Praten over scheiding
Ze zat achteraan in de klas. De zon scheen, maar haar bankje stond opzij geschoven, een beetje verscholen achter de rest. Ze zat daar alleen.
Mijn bezoek aan dit schooltje kwam er op vraag van de directrice, een geëngageerde vrouw die een vastenvoettocht wou doen met alle kinderen van de lagere school voor een goed doel. Iets dat ‘dichtbij’ was voor een keertje. Er is overal veel armoede, maar ook vlak bij ons, en daar staan we soms te weinig bij stil, zei ze. Terecht.
Daarom zoeken wij – CAW Oost-Brabant – ook steeds naar fondsen om projecten te realiseren die strikt genomen niet onze wettelijke opdracht zijn, maar die voor ons – ook strikt genomen – wel noodzakelijk zijn om gepaste hulp te bieden aan maatschappelijk kwetsbare mensen.
Ik wilde hen dus vertellen over onze Bezoekruimte waar we proberen de relatie te herstellen tussen kinderen en hun ouders die in een moeilijke scheiding zitten. We wilden er graag een buitenspeelruimte creëren waar kinderen met hun papa of mama konden samen spelen, in alle vrijheid en rust, en zo al spelend terug vertrouwen in elkaar krijgen.
Daar stond ik dan, in een klasje vol negenjarige kindjes…met Anna daar ergens achterin.
Vechtscheiding in kindertaal
Ik vertelde hen over de liefde. Over hoe mooi die kan zijn, maar ook hoe moeilijk soms. En dat mensen mekaar soms ook veel pijn kunnen doen als ze mekaar niet meer graag zien.
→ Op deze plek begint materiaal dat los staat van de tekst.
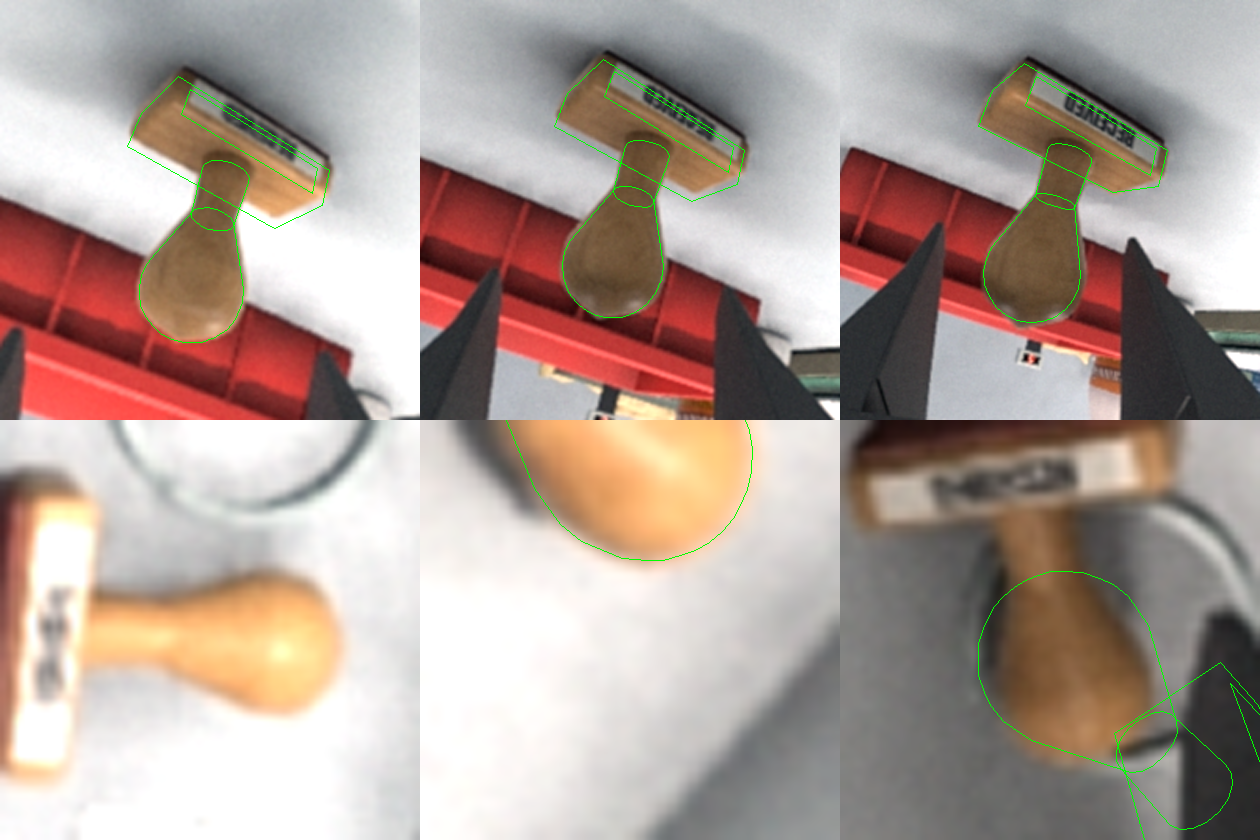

Ik had het over vechtscheidingen in kindertaal.
En terwijl ik echt met een gewrongen gevoel zat over hoe en vooral waarom zo’n zwaar thema vertellen aan zo’n lichte kindjes, gingen de vingertjes vrolijk omhoog.
Ian startte: Mijn papa is niet meer getrouwd met mijn mama en nu heeft die elke week een nieuwe vriendin (ze lachten allemaal).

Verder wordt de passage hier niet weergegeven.